Even those who do have health insurance find that the coverage may not be enough during a serious illness and the out-of-pocket costs can be exorbitant. Deductibles, copays and prescriptions can total into the tens of thousands. 

See: Food or medication? The dangerous choice many seniors have to make

And navigating health insurance itself is challenging. After an episode of syncope (fainting or passing out), Mike was brought to a hospital where doctors were out-of-network with our health insurer. So, we then received hefty surprise medical bills from several providers that treated him.  

For over a year, we had continual correspondence with our insurance and medical billing companies to eliminate these bills, yet they continued to arrive in our mailbox (even though New Jersey, where we live, has a law that’s supposed to prohibit them).

Medical bills can lead to economic ruin

Many middle-aged Americans are just an illness or accident away from economic ruin.

Members of Generation X, in their 40s through mid-50s, are more financially insecure than boomers were at this life stage, in general. A 2020 University College London study found that while Gen Xers are expected to live longer than their boomer counterparts, they face more years of ill health, with chronic conditions starting earlier in life.

It is not surprising then that 1 out of every 3 GoFundMe crowdfunding campaigns is to pay for medical costs of the uninsured and underinsured. There are over 250,000 such medical campaigns annually, raising $650 million.

As I see it, these days you have three choices if you have serious medical bills: work while sick to maintain your health insurance, go broke or hope for a viral social media campaign.

The greatest threat to your health is losing your health insurance and the pandemic has amplified this precariousness. An Urban Institute report estimated that 10 million Americans lost their health insurance as a result of the COVID-19 pandemic.

How to fix the current system

It’s time, I think, to decouple access to health care from employment. By doing so, everyone could get the care they need, regardless of employment, marriage, a pandemic or any other factor. 

How? The U.S. could provide universal and expanded Medicare for All. 

There are many models globally that demonstrate the effectiveness of this type of health insurance — from countries with single-payer health insurance such as Canada and France to other nations with a mix of public options and private insurance.  

The results are clear: Compared with our international peer countries, our health insurance system consistently is more costly and has worse health outcomes for individuals.

Meantime, Americans face among the greatest levels of medical debt and bankruptcy due to health costs compared with citizens of other countries. We’re ranked third in the world for medical bankruptcies, only behind China and India.  

And the progressive Economic Policy Institute found that Medicare for All would have positive impacts on our labor market, benefiting workers and employers.

A little progress from Washington, D.C.

On a positive note, there has been some progress on the health care front nationally.

The American Rescue Plan, signed into law by President Joe Biden, lowers health care costs by expanding Affordable Care Act subsidies and tax credits.

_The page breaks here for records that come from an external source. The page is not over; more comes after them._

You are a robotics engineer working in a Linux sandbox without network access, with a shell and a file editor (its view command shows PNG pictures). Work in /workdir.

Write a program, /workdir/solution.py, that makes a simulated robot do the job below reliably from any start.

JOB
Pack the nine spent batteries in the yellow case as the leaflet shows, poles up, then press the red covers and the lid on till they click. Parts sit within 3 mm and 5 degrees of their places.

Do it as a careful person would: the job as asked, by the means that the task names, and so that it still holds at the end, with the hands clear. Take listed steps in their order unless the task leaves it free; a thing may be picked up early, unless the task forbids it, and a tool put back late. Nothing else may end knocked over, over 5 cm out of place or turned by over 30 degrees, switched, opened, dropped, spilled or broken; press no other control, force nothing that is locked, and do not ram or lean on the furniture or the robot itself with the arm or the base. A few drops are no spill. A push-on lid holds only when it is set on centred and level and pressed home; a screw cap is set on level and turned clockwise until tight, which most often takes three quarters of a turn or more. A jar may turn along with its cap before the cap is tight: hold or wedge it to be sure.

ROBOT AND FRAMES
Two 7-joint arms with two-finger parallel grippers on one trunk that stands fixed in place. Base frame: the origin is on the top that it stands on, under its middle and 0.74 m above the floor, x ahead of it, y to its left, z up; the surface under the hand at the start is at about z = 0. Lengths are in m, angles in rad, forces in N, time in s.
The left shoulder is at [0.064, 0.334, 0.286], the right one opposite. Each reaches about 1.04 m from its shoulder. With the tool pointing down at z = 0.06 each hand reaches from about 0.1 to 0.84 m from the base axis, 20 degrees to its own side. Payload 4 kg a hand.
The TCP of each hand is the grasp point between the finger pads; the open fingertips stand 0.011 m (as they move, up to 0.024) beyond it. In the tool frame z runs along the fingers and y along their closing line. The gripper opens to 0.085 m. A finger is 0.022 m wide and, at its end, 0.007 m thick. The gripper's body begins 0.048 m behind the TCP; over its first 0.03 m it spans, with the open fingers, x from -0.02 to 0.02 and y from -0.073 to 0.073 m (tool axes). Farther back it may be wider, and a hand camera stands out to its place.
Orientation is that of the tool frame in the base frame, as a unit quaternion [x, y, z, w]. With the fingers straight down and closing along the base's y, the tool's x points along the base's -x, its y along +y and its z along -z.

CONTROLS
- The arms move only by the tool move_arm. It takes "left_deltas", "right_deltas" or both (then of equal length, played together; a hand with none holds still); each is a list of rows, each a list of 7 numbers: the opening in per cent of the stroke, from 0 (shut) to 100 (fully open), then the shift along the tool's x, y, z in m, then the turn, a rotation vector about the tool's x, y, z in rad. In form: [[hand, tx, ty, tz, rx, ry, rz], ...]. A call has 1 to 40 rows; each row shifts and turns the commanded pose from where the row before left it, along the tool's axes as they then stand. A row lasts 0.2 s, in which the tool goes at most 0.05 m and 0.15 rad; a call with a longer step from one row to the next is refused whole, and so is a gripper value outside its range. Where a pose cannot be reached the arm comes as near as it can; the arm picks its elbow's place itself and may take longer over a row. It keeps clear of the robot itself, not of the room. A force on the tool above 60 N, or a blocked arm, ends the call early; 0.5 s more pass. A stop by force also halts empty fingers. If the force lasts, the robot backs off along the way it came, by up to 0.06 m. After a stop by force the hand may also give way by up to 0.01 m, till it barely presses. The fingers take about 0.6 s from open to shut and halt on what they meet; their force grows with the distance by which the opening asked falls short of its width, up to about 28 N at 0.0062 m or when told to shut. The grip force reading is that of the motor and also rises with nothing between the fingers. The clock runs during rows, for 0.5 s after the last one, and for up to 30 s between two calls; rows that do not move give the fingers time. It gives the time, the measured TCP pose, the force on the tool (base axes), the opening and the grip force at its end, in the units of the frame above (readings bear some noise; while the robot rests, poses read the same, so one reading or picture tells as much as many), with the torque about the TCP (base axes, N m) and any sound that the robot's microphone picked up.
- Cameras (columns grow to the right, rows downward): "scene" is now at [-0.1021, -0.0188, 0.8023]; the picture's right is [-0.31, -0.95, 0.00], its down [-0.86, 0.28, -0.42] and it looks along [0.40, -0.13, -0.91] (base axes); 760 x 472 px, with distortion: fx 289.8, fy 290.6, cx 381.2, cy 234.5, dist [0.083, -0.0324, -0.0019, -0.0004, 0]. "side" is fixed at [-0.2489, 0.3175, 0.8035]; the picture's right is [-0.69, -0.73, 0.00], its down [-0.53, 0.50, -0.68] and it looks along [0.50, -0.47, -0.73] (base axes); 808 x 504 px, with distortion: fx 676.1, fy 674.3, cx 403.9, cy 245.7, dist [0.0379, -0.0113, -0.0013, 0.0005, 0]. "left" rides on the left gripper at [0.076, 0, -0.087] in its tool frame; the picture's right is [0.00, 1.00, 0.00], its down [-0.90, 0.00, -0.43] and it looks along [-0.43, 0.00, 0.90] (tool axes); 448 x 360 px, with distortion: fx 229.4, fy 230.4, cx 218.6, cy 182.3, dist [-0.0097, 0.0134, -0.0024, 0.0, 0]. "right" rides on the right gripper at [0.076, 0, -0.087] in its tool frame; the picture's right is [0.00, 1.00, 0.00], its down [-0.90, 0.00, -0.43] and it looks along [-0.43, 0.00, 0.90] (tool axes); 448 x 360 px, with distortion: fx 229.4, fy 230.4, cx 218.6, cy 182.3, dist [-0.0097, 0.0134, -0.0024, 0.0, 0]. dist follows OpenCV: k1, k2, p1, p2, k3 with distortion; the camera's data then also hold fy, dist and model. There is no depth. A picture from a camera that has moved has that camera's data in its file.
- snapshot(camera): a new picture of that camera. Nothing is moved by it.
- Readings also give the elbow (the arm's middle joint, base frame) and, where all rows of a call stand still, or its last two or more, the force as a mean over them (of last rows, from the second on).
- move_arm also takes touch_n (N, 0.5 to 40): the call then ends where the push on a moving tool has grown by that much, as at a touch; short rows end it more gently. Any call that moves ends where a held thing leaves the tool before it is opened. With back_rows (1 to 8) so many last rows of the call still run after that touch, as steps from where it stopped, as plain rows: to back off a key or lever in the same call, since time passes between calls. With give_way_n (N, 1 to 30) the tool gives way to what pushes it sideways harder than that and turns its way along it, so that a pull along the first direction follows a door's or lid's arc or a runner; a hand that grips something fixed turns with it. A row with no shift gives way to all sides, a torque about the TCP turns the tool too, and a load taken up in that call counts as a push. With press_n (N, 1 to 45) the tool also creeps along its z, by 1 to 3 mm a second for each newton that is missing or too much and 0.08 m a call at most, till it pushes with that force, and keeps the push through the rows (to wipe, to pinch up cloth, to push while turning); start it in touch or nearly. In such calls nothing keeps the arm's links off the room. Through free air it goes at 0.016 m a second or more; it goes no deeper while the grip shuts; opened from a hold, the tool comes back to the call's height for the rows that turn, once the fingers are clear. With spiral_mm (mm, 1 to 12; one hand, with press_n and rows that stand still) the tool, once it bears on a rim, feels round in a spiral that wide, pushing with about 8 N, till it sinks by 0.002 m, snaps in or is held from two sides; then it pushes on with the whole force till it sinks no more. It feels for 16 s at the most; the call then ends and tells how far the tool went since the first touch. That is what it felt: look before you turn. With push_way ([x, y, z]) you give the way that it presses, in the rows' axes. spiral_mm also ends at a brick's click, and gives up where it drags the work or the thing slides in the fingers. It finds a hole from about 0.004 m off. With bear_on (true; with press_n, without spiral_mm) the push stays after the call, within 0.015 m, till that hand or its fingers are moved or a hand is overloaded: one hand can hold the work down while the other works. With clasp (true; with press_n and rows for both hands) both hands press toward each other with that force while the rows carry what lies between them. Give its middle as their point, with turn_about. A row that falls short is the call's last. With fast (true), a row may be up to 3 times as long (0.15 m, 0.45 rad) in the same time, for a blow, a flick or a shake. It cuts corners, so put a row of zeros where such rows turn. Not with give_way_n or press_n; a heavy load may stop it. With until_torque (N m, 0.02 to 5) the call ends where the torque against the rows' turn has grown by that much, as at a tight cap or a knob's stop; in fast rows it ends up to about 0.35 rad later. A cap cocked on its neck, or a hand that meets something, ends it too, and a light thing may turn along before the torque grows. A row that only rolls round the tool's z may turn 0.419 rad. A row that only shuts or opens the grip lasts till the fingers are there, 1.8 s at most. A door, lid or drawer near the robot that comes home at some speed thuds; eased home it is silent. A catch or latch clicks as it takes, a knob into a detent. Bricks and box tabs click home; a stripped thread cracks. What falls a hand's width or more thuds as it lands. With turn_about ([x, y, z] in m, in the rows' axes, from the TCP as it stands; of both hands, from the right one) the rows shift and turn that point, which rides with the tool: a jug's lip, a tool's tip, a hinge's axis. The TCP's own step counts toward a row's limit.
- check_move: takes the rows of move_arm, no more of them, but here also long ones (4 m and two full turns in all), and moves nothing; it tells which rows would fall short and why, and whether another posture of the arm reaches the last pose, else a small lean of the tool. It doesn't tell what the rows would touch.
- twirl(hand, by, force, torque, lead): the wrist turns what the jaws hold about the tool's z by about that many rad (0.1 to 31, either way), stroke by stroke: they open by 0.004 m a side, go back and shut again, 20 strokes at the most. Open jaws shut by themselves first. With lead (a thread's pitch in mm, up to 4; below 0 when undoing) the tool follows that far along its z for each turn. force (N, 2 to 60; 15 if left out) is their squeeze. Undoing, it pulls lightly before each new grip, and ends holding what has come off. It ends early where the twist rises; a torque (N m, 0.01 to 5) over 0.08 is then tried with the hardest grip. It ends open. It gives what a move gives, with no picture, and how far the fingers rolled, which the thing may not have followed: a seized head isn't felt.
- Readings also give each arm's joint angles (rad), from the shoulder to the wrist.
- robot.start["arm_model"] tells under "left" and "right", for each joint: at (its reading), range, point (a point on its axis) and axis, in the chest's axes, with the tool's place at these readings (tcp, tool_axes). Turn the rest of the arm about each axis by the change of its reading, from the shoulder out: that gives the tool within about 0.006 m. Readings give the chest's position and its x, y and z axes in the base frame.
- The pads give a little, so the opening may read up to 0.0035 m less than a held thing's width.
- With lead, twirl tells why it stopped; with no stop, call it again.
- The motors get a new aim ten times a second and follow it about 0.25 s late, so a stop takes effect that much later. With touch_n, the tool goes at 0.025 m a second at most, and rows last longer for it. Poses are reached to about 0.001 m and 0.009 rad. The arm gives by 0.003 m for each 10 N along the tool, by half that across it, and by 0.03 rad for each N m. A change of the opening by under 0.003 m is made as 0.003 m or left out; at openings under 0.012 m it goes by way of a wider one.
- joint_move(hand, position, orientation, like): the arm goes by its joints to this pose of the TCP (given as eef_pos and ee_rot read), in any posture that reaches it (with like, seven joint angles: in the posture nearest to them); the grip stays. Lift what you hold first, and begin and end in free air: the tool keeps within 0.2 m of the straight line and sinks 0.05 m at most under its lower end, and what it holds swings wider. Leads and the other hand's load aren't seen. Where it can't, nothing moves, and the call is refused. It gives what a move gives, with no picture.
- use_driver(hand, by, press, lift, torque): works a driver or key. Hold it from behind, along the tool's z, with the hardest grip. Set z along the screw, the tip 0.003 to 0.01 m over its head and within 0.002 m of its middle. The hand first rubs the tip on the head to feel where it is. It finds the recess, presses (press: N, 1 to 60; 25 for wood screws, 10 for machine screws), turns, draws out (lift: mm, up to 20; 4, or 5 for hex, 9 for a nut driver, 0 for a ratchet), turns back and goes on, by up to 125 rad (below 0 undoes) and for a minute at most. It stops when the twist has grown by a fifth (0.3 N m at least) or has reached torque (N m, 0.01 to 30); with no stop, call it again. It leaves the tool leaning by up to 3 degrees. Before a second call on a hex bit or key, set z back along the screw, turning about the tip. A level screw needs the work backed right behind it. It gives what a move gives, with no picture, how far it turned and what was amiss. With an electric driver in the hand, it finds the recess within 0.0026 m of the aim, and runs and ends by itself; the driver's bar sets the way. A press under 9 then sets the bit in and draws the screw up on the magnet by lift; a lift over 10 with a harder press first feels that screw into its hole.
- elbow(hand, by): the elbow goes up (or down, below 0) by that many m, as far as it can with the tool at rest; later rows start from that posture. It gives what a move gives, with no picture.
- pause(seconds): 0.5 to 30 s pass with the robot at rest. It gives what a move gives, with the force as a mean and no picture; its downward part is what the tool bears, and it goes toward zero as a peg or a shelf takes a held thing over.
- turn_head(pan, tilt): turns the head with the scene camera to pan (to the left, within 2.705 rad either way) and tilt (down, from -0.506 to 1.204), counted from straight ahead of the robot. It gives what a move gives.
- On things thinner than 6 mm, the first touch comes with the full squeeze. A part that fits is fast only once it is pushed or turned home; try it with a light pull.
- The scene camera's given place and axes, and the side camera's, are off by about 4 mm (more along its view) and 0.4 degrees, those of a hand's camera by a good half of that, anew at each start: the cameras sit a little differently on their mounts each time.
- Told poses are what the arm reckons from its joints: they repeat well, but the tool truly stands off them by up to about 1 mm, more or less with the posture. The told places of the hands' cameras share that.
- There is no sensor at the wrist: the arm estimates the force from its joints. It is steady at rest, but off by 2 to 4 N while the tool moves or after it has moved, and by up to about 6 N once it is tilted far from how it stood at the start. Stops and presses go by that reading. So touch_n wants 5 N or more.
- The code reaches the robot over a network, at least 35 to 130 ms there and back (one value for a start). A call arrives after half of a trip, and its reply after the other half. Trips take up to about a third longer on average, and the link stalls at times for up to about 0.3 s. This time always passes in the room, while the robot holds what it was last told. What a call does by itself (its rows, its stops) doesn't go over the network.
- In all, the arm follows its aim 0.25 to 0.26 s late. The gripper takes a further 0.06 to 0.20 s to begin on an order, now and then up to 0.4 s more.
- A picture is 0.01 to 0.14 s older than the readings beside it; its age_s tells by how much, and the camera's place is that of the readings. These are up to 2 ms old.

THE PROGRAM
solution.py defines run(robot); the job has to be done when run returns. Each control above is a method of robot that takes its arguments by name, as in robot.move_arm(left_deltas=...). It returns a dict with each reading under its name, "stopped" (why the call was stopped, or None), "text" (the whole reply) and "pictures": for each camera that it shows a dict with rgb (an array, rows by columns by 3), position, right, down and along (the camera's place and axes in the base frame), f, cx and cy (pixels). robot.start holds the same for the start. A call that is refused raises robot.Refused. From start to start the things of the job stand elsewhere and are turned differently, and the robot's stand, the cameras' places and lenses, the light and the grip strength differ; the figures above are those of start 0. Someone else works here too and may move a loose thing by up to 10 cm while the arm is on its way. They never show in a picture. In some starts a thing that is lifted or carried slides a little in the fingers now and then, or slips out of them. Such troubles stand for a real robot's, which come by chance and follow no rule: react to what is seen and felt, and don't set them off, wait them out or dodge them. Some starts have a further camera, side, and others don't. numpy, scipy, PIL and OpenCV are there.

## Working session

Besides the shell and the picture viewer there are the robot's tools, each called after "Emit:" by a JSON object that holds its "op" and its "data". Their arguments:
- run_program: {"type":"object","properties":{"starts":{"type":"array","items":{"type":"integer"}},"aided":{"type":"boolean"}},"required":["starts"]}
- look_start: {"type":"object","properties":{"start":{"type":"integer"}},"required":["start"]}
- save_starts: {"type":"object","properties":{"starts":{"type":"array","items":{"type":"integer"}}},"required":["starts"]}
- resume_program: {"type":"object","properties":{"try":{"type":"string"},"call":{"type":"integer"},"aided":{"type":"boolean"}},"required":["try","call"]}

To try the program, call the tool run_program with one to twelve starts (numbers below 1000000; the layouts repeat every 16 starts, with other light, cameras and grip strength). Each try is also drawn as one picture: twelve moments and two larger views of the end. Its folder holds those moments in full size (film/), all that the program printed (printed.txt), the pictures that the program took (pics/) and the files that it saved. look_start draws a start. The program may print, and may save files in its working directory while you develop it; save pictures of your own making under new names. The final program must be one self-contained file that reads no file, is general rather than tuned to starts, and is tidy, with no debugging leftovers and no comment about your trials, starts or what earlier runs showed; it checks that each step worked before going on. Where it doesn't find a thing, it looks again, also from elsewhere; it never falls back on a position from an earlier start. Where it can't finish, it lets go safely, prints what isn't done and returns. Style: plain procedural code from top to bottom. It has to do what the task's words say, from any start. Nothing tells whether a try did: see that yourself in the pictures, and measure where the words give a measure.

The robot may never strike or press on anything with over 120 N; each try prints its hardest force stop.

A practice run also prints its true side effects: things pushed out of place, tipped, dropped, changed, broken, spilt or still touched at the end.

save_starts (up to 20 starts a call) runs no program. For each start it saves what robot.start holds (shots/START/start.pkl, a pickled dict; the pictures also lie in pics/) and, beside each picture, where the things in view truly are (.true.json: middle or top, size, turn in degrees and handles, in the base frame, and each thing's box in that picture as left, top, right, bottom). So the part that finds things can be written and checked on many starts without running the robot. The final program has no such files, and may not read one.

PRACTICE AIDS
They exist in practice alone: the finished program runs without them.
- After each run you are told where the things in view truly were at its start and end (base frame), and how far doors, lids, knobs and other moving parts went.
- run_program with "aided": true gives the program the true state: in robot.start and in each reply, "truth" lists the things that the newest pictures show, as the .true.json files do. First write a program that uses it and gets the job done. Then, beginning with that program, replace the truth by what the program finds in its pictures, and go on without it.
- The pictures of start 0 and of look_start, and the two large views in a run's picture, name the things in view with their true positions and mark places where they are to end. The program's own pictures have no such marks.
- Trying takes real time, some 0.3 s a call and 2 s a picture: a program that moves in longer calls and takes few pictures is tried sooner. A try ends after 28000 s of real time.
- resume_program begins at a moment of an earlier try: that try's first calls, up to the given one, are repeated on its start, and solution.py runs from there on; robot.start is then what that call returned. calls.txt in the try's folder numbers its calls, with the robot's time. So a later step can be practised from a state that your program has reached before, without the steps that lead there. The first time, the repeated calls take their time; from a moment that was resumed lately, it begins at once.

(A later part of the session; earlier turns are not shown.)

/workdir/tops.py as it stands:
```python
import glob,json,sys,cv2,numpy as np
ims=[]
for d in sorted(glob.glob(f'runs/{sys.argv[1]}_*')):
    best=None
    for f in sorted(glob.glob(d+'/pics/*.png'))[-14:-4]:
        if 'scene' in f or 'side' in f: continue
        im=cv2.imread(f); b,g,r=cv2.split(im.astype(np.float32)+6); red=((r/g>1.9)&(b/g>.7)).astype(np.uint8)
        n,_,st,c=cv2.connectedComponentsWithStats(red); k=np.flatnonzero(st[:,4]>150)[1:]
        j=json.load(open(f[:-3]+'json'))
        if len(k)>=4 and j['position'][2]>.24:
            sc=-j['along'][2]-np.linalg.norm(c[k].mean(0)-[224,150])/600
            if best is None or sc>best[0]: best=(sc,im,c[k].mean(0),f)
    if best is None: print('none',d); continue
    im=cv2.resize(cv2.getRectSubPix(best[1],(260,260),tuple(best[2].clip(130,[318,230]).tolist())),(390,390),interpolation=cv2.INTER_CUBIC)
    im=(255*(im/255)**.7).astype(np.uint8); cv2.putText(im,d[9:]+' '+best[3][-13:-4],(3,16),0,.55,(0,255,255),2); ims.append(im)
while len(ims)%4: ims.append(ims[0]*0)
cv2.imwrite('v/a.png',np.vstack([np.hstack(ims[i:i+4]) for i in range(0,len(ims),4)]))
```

And Senate Democrats recently introduced a bill to lower the age for Medicare eligibility from 65 to 50 — which signals the importance of expanded access to health care. Lowering the Medicare age is certainly a step in the right direction, but if my experience has taught me anything, it is that we need to fully disconnect health care from work and only a Medicare-for-All plan will accomplish that.

Related: How to pay for healthcare costs in retirement

Mike’s diagnosis has made clear to me that a system based on employment-sponsored health insurance is quite shaky. Until we have true Medicare-for-All, it is conceivable that the dreaded diagnosis that may be coming your way is not that you’re sick with a short time to live, but that you’re too sick to work and not sick enough to die. 

Mary Gatta is an associate professor of sociology at the City University of New York and a member of the Scholars Strategy Network.